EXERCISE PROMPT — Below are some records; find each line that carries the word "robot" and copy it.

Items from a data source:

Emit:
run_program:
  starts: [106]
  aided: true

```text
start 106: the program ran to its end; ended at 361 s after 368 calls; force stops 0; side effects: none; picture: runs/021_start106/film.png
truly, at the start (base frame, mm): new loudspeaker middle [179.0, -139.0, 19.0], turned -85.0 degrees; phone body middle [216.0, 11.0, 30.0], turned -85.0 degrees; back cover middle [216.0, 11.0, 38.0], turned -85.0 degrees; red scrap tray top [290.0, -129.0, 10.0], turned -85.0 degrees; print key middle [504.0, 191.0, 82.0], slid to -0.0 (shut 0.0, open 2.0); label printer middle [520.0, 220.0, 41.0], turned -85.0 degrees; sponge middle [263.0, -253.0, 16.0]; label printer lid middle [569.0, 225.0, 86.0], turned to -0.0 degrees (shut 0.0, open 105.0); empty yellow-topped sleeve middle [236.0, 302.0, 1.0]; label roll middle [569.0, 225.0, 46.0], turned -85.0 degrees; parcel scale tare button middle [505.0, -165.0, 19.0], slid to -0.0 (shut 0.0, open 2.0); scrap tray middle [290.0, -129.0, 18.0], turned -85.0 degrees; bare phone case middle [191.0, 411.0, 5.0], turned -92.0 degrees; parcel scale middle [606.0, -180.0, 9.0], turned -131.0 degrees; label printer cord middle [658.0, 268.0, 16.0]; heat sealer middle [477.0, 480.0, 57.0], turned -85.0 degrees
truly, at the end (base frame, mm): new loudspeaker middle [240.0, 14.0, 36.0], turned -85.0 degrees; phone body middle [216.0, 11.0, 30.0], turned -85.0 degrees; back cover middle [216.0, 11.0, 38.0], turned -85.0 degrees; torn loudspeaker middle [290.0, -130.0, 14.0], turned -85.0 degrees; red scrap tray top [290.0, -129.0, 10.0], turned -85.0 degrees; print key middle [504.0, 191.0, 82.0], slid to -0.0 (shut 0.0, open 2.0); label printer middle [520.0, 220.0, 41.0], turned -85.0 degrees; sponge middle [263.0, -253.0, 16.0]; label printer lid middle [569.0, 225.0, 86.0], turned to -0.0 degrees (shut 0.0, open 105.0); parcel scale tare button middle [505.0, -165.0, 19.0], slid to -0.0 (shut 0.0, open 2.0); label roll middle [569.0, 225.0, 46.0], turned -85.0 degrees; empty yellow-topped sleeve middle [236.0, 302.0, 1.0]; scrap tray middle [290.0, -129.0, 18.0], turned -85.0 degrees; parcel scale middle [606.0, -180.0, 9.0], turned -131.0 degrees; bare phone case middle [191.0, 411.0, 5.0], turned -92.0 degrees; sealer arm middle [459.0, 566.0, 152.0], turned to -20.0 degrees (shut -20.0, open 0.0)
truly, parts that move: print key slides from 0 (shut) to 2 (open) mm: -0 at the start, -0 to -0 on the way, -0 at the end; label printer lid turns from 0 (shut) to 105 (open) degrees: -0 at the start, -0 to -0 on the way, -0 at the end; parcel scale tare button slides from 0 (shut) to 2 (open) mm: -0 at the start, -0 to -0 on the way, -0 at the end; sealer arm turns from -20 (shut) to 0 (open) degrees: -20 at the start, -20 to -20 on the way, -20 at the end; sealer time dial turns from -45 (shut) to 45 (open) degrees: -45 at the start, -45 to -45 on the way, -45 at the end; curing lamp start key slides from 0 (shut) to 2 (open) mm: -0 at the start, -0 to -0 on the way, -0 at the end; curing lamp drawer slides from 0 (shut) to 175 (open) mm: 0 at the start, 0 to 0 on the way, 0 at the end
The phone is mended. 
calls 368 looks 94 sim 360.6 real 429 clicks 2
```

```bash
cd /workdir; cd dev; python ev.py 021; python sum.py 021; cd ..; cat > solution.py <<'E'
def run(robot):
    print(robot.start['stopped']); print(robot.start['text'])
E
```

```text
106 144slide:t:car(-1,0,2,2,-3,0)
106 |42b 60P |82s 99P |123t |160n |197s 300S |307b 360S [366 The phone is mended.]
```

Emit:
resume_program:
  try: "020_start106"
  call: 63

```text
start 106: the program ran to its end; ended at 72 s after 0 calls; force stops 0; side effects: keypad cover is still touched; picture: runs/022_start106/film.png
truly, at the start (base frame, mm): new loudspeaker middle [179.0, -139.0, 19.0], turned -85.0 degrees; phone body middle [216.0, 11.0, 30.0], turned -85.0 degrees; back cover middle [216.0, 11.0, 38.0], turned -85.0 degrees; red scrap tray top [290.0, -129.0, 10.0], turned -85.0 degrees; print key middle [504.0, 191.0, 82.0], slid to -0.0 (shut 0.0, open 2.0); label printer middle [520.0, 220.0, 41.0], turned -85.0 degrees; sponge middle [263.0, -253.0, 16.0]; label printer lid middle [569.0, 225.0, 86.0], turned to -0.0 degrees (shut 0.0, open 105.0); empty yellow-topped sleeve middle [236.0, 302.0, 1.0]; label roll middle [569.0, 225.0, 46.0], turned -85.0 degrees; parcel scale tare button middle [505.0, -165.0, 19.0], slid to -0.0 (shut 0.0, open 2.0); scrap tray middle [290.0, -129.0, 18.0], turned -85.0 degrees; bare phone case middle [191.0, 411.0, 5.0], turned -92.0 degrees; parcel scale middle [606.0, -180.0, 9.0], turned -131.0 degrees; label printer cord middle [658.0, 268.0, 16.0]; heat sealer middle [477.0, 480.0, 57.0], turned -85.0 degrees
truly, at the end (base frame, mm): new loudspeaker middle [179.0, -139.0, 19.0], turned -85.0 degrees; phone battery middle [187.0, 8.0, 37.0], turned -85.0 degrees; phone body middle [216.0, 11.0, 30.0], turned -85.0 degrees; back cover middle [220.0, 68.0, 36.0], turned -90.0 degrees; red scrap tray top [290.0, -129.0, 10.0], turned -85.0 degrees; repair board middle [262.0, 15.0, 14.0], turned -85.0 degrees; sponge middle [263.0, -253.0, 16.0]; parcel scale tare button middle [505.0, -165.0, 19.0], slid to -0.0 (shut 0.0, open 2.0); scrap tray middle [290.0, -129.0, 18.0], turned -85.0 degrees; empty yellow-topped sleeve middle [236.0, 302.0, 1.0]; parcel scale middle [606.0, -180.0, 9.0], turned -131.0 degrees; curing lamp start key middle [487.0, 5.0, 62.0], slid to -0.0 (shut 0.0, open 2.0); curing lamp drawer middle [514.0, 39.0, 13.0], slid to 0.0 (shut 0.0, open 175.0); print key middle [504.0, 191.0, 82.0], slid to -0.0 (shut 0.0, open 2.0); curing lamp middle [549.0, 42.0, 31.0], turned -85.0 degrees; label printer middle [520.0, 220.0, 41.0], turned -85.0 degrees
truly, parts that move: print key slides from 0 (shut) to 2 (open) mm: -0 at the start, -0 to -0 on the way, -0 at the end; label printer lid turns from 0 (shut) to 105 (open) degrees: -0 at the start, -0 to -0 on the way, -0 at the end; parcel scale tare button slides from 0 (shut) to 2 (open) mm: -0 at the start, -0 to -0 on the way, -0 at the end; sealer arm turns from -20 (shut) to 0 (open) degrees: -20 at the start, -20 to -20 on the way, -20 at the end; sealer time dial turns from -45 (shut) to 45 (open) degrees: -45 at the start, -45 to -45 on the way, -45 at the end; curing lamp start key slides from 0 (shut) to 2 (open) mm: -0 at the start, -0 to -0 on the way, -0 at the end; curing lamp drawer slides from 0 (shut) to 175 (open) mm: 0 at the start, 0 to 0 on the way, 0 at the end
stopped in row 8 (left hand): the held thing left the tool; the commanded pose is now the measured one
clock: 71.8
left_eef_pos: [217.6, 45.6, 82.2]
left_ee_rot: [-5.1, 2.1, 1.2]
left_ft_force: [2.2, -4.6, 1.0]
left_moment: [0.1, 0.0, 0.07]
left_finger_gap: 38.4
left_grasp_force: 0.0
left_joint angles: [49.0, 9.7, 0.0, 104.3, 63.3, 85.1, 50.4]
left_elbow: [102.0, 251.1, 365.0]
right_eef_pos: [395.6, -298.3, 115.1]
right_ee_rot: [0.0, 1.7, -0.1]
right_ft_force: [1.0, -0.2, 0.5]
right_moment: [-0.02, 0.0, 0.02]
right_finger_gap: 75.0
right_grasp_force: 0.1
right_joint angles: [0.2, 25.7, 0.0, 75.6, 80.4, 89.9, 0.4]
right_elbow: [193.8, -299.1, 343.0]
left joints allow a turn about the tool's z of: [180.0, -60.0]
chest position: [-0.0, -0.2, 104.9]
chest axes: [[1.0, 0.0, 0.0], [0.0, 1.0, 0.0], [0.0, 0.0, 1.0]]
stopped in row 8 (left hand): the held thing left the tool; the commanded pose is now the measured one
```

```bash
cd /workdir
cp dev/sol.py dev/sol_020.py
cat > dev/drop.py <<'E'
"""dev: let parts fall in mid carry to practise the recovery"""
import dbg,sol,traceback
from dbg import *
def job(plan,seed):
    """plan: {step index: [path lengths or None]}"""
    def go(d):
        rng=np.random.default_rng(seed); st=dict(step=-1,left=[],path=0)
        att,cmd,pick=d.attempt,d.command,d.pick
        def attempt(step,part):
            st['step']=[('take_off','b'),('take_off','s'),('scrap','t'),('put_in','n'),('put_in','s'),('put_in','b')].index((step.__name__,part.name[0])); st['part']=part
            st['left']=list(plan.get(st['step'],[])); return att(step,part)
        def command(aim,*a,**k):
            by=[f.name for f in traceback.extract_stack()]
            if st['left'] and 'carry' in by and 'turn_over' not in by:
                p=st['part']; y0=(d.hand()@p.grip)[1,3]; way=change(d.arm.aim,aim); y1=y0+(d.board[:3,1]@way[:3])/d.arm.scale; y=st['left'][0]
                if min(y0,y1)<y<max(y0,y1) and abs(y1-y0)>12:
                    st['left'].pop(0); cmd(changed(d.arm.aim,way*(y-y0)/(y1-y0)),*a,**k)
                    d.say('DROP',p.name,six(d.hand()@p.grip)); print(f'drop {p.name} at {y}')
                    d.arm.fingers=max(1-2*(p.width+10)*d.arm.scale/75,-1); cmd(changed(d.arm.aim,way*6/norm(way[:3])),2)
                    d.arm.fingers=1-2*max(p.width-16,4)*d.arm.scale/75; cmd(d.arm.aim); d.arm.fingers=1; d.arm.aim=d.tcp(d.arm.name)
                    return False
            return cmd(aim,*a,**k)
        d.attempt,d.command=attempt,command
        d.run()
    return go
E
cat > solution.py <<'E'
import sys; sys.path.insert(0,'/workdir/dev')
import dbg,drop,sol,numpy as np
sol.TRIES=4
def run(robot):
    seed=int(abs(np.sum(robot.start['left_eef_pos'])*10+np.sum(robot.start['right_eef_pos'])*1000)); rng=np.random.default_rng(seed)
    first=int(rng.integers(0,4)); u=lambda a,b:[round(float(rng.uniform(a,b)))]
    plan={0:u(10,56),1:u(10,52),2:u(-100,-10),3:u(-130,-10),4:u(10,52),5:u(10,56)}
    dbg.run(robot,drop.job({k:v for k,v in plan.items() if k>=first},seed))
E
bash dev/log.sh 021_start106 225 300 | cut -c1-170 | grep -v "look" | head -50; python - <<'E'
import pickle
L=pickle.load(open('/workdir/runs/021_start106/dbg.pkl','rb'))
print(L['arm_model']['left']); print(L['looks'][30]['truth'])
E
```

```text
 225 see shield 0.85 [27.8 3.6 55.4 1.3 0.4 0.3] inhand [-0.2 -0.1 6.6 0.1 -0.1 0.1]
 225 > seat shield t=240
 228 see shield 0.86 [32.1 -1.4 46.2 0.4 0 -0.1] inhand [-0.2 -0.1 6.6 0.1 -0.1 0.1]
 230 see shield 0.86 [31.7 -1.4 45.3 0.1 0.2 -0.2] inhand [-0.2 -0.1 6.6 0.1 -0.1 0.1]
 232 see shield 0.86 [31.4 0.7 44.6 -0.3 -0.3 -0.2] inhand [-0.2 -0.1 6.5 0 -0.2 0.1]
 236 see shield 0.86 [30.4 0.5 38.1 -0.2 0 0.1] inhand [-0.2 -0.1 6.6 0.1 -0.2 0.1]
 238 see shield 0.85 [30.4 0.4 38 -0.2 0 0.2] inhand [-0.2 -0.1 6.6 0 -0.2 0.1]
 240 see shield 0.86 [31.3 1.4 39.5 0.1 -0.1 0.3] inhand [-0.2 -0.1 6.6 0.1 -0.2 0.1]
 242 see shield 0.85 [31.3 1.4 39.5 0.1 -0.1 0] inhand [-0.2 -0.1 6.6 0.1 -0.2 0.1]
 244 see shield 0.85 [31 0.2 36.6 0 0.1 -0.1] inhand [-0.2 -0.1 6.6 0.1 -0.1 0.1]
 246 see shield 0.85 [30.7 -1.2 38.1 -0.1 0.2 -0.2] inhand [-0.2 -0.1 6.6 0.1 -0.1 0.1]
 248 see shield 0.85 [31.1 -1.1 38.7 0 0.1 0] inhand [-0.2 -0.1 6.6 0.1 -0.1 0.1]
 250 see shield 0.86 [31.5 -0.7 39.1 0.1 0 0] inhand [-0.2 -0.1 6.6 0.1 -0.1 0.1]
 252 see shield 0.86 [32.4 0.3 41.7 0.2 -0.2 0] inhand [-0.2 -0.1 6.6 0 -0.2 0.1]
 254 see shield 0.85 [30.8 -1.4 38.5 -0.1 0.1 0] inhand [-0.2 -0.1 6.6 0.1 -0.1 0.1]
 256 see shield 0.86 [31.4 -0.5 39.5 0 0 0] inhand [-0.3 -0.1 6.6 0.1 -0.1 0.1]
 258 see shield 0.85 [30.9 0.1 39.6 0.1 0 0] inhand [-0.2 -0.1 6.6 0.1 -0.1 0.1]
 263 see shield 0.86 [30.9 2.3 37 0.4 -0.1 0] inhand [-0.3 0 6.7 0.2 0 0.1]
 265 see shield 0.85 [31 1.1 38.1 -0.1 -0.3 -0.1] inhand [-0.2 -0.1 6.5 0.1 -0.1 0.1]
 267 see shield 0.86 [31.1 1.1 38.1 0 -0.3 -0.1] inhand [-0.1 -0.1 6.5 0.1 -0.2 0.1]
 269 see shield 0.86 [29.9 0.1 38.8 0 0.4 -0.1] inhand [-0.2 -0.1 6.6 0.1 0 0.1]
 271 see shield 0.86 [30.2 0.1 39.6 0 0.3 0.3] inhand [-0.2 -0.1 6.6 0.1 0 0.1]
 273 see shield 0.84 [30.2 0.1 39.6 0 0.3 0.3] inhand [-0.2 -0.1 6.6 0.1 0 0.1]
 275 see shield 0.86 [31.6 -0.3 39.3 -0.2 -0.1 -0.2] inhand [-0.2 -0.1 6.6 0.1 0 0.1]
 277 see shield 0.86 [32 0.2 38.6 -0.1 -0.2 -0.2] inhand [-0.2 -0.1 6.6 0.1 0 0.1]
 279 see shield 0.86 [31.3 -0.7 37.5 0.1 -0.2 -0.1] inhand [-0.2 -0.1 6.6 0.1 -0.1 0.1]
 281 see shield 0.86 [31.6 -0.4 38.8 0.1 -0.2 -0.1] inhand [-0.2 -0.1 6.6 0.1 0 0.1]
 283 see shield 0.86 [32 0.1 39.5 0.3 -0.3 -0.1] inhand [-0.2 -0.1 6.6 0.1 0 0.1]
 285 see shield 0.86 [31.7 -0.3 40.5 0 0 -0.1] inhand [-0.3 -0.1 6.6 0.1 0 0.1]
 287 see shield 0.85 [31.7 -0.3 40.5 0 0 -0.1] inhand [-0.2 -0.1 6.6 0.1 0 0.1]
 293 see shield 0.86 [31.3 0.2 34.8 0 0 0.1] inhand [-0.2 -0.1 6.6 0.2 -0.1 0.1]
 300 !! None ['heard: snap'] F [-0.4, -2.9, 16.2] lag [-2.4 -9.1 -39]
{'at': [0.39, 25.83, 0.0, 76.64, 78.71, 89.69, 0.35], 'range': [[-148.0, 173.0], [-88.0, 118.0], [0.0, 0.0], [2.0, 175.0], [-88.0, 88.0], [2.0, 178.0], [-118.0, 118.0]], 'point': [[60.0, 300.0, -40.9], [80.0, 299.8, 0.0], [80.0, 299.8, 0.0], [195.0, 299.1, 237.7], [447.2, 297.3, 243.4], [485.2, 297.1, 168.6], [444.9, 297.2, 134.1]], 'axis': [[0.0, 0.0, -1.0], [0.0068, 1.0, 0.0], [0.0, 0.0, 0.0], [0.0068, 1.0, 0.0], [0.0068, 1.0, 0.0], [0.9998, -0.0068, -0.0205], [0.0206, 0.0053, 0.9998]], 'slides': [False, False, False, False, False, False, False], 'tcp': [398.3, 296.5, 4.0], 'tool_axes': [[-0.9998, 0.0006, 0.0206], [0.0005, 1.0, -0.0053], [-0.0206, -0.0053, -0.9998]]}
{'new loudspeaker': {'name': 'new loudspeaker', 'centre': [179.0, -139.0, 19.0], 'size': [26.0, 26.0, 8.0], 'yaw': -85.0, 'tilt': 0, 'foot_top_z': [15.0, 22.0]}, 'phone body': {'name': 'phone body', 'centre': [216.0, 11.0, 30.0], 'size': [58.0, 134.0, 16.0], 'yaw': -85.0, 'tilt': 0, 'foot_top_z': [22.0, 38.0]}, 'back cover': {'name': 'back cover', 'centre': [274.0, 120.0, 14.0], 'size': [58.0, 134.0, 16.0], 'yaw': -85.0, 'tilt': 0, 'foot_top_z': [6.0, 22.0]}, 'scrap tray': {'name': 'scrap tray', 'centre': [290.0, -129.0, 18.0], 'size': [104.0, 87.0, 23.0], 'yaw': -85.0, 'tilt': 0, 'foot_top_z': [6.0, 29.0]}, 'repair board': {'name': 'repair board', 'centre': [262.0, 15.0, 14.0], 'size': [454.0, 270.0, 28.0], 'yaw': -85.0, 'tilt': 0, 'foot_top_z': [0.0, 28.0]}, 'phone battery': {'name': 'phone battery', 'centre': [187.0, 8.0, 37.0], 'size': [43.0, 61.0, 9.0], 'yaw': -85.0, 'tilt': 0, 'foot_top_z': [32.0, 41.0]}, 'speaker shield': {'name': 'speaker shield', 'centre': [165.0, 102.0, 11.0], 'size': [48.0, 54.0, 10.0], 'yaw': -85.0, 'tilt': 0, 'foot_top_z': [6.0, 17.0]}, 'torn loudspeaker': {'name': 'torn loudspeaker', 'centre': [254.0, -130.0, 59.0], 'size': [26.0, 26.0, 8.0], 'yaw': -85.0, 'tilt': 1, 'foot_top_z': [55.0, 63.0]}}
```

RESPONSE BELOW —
def run(robot):
    print(robot.start['stopped']); print(robot.start['text'])
def run(robot):
    seed=int(abs(np.sum(robot.start['left_eef_pos'])*10+np.sum(robot.start['right_eef_pos'])*1000)); rng=np.random.default_rng(seed)
    dbg.run(robot,drop.job({k:v for k,v in plan.items() if k>=first},seed))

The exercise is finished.